Il ne cesse d’y repenser. Le comment le travaille plus que le pourquoi. Mais comment cet homme en est-il arrivé là ? Il recommande de le placer dans une unité psychiatrique, mais les juges en décident autrement. Selon une contre-expertise, Stéphane Delabrière n’est pas malade et donc apte à purger sa peine. Derrière les barreaux, l’inévitable se produit : il tue un surveillant. Zagury, dérouté, décide de soigner le trauma par l’a­char­nement au travail. « Méditer sur le mal, c’est progresser dans la connaissance de l’homme et de la vie », songe-t-il. Un dossier en appelle un autre. Au fond du jardin de la maison de Saint-Maurice, dans le Val-de-Marne, ses trois jeunes enfants l’entendent enregistrer ses expertises au dictaphone : « Il découpe le corps, point virgule. »

Zagury est convaincu que Guy Georges n’est pas un malade mental qui agit sous l’emprise d’un délire.

Le 26 mars 1998, à 12 h 45. Après sept années d’enquêtes policières et de psychose collective, Guy Georges, l’homme qui a violé et tué sept femmes entre 1991 et 1997, est arrêté près de la station de métro Blanche, à Paris. La nouvelle fait le tour des médias : le « tueur de l’est parisien » sera bientôt jugé. À moins que les psychiatres n’en décident autrement. En avril, on confie à Daniel Zagury et à quelques autres le soin de trancher. « Là, se dit-il alors, je ne pourrai pas. » Il appréhende la rencontre, mais il commence à le savoir : le criminel ressemble rarement à son crime.

À la prison de la Santé, Zagury comprend que Guy Georges portait le nom de sa mère, « Rampillon », jusqu’à l’âge de 6 ans.

« Comme le joueur du Football Club de Nantes ?

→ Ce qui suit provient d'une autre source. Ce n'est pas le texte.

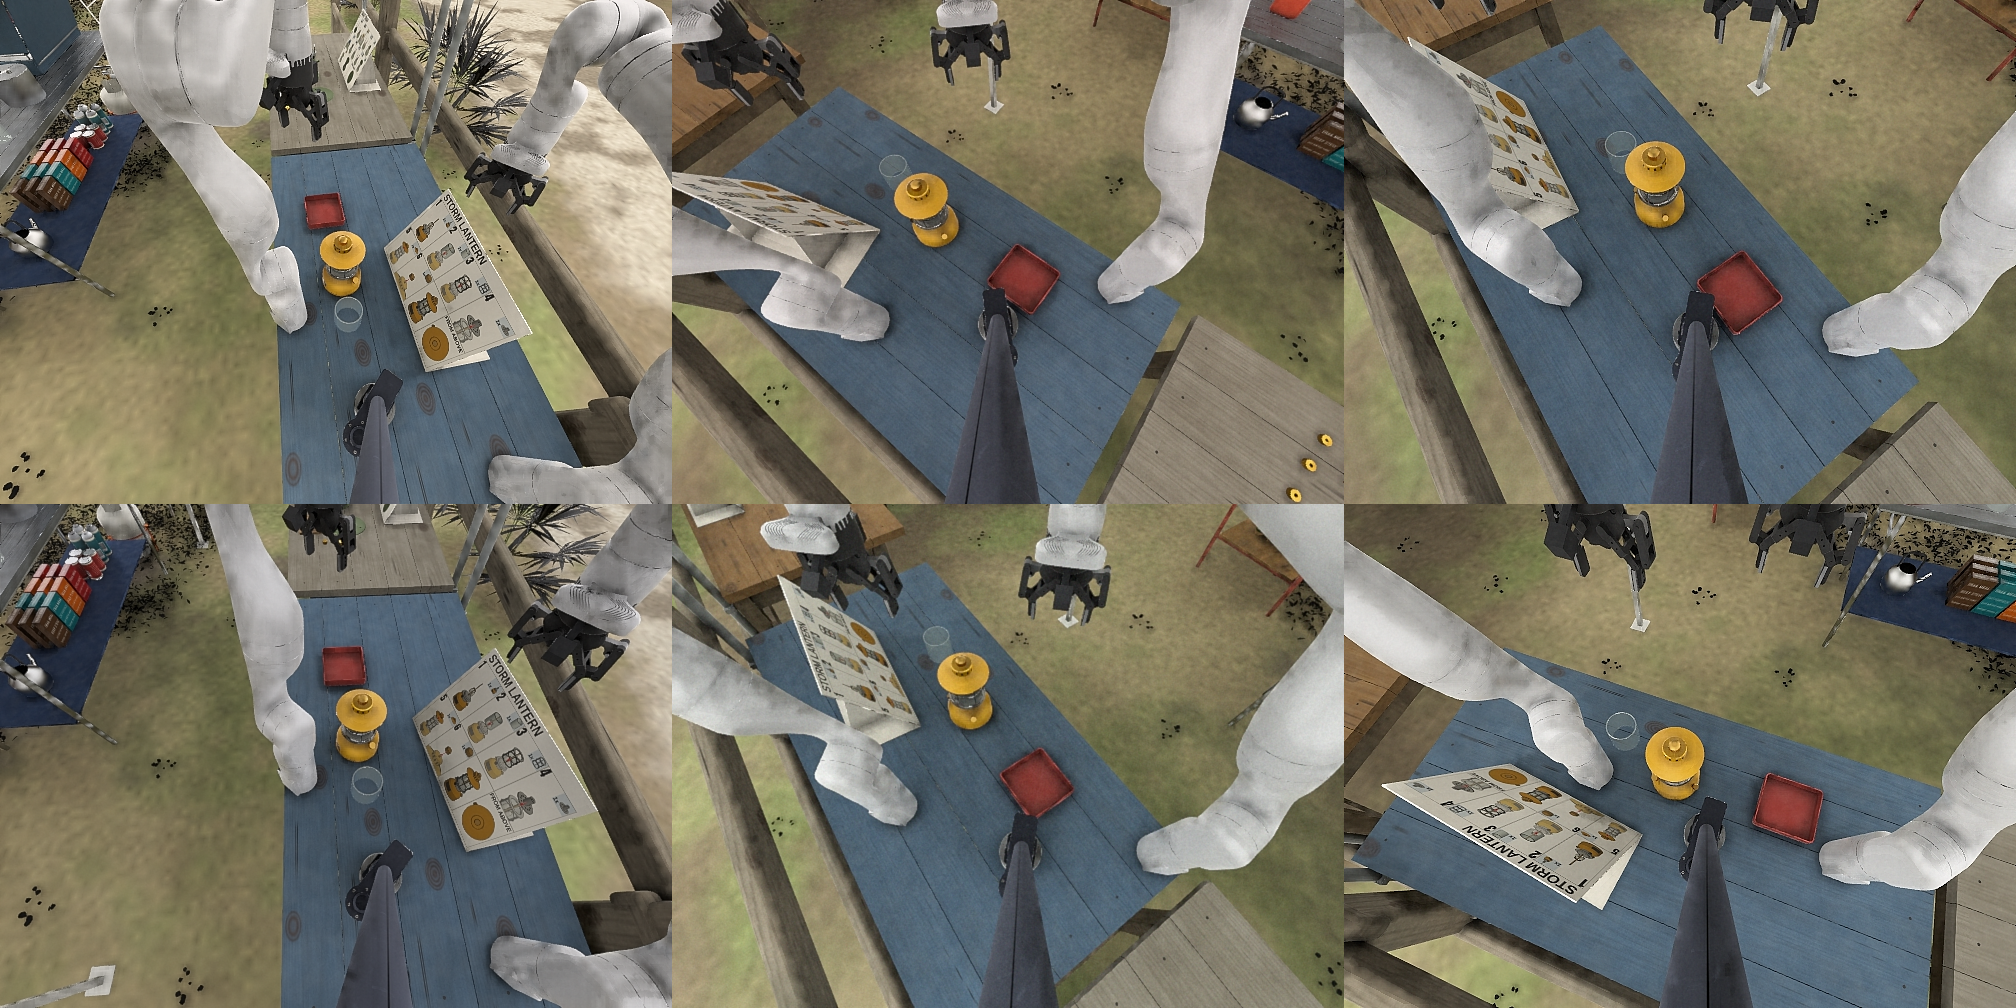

– Ah, vous vous intéressez au foot ! »

Le docteur et le tueur refont le match de la veille. Guy Georges se montre affable et courtois. Il parle de son enfance. Abandon précoce, famille d’accueil, placement en foyers… Puis l’échec scolaire, la petite délinquance, l’alcool, la drogue, le déséquilibre, la violence et le chaos. Derrière la haine de la société, Daniel Zagury entrevoit la faille de l’enfant dont personne n’a voulu. Quand il évoque sa mère biologique, Guy Georges assure ne rien ressentir. « C’est une étrangère. » Le psychiatre note. Le tueur utilise le même terme pour parler de ses victimes. « Pourquoi voulez-vous que j’éprouve des sentiments alors que je ne les connais pas ? » Que ressent-il pendant qu’il commet le crime ? « C’est un peu comme être le boss, c’est le fait d’être écouté, de faire sa loi… » Zagury en est convaincu : l’être en face de lui n’est pas un malade mental qui agit sous l’emprise d’un délire.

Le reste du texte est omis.